= William R. Newland =

New Zealand artist

William Rupert Newland (5 February 1919 – 30 April 1998) was a New Zealand-born studio potter who lived in England after the Second World War.

From 1945 to 1947 he studied painting at the Chelsea School of Art. He studied art education at the Institute of Education from 1947 to 1948 where he learned pottery under Beth Wright, who sent him to the Central School of Art and Design in 1948. There he studied ceramics under Dora Billington. He taught evening classes in ceramics at the Central School of Art & Design from 1949 to 1965. In 1949 he began a teaching career at the Institute of Education, where his students included James Tower, Nicholas Vergette and Margaret Hine. Newland and Hine married in 1950. He continued at the Institute until 1982, when he retired from teaching

In 1949, Newland, Vergette and Hine visited Málaga in Spain where they saw tin-glazed earthenware. In 1950, they set up a studio in London working in this medium, which was very different from the prevailing fashion for high-fired stoneware represented by Bernard Leach. Their first exhibition included tiles and walls panels, as a result of which they were commissioned to decorate several coffee bars, which were then new and fashionable. Newland and Hine decorated the Golden Egg chain of coffee bars and restaurants in the 1960s.

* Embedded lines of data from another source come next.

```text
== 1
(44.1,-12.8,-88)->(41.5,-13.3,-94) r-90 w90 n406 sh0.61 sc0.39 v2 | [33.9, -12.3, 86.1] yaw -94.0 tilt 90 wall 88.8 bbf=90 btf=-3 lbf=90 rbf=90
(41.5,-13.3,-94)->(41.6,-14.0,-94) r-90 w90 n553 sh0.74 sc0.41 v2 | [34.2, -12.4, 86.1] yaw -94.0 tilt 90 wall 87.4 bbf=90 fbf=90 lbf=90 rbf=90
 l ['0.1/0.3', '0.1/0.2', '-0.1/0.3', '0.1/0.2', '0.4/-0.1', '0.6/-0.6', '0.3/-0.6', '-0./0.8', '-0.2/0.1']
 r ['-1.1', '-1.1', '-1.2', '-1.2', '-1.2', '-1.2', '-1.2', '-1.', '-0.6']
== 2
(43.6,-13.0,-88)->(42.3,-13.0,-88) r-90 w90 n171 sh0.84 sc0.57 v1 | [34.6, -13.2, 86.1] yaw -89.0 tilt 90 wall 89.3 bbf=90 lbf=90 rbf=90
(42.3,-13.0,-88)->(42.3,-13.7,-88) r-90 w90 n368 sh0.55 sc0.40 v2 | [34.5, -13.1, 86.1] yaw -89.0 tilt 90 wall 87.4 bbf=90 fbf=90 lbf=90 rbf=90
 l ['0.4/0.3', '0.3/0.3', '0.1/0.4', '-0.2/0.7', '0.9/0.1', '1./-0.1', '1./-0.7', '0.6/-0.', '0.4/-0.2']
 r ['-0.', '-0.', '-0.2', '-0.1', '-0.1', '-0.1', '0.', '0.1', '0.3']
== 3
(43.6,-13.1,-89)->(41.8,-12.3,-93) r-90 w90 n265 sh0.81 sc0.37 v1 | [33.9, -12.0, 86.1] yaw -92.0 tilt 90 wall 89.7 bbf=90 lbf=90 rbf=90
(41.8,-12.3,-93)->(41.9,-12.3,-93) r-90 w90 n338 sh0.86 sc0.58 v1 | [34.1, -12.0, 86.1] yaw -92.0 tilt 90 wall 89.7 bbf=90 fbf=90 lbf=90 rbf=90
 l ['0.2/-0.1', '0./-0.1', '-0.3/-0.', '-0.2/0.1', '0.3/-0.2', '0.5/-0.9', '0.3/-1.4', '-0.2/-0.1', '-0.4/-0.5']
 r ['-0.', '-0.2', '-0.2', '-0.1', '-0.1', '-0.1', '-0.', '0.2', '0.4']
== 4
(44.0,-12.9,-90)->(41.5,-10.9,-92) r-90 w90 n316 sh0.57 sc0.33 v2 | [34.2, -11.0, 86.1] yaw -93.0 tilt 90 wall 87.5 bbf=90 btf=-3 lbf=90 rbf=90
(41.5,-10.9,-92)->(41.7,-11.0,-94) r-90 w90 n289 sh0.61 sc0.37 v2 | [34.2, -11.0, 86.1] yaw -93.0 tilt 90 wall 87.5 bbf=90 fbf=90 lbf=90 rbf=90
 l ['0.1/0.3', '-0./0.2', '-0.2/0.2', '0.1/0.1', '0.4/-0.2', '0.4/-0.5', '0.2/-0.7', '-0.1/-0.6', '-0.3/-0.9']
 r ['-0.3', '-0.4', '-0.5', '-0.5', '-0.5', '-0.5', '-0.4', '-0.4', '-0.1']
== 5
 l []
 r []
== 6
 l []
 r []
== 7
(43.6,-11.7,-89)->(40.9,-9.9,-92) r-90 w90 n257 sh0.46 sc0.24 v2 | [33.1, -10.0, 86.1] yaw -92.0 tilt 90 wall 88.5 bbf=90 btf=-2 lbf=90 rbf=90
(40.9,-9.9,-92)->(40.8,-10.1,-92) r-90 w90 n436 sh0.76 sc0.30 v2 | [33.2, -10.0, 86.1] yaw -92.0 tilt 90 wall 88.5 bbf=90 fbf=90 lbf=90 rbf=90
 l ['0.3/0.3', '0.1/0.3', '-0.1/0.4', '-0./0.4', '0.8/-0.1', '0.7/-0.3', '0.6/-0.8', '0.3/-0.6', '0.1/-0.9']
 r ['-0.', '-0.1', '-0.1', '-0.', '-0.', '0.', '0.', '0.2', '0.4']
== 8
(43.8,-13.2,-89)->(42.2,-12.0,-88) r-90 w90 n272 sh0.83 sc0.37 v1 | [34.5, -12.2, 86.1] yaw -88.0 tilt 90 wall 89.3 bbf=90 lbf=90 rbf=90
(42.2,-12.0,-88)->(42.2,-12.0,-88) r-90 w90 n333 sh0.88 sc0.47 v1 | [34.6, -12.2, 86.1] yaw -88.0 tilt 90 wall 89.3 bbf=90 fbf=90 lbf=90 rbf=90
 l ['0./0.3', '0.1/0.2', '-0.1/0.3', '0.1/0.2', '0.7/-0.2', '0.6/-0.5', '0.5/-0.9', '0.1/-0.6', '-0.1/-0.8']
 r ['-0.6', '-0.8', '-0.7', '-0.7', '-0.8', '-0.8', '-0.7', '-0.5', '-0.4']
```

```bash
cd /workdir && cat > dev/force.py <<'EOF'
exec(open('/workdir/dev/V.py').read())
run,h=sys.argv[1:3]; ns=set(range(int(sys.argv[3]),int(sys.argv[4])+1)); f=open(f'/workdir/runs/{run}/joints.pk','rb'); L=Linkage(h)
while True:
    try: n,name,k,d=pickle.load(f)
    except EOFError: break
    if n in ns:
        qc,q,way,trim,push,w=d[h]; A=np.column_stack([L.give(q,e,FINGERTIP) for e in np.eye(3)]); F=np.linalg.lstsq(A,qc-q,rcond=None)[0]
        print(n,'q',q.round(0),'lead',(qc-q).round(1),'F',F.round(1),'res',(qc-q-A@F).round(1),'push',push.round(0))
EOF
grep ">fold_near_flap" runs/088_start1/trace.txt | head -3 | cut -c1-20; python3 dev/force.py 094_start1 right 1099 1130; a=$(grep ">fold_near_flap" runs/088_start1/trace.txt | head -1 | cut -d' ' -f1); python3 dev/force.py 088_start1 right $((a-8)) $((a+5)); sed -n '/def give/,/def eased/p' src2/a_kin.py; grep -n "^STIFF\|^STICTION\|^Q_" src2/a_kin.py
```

As their work showed the influence of Picasso, Bernard Leach derisively called them "Picassoettes". Picasso had been making tin-glazed pottery in the south of France since the end of the war. In 1950 the Arts Council mounted an exhibition called "Picasso in Provence". The potter Kenneth Clark described Picasso's influence on ceramics as follows: "During this period of change Picasso with his daring, invention, colour-sense and imagination, shattered and shocked the traditionalist potters with his experiments in ceramics. ... [H]e added fresh life and new direction to ceramics ... " Newland himself said, "It wasn't that we were anti-Leach - but there were other things to do."

Newland's style went out of fashion in the 1960s and most of his work for coffee bars has been lost. There has been a recent revival of interest as evidenced by the references cited below.

== Bibliography ==
- Carnegy, Daphne, Tin-glazed Earthenware (A&C Black/Chilton Book Company, 1993) ISBN 0-7136-3718-8
- Clark, Kenneth, Practical Pottery and Ceramics (Studio Books, 1964)
- Harrod, Tanya, "The forgotten fifties", Crafts, 1989, pp. 30–33.
- Reilly, Paul and Low, Helen, "London coffee bars", Architecture and Building, March 1955, pp. 83–95.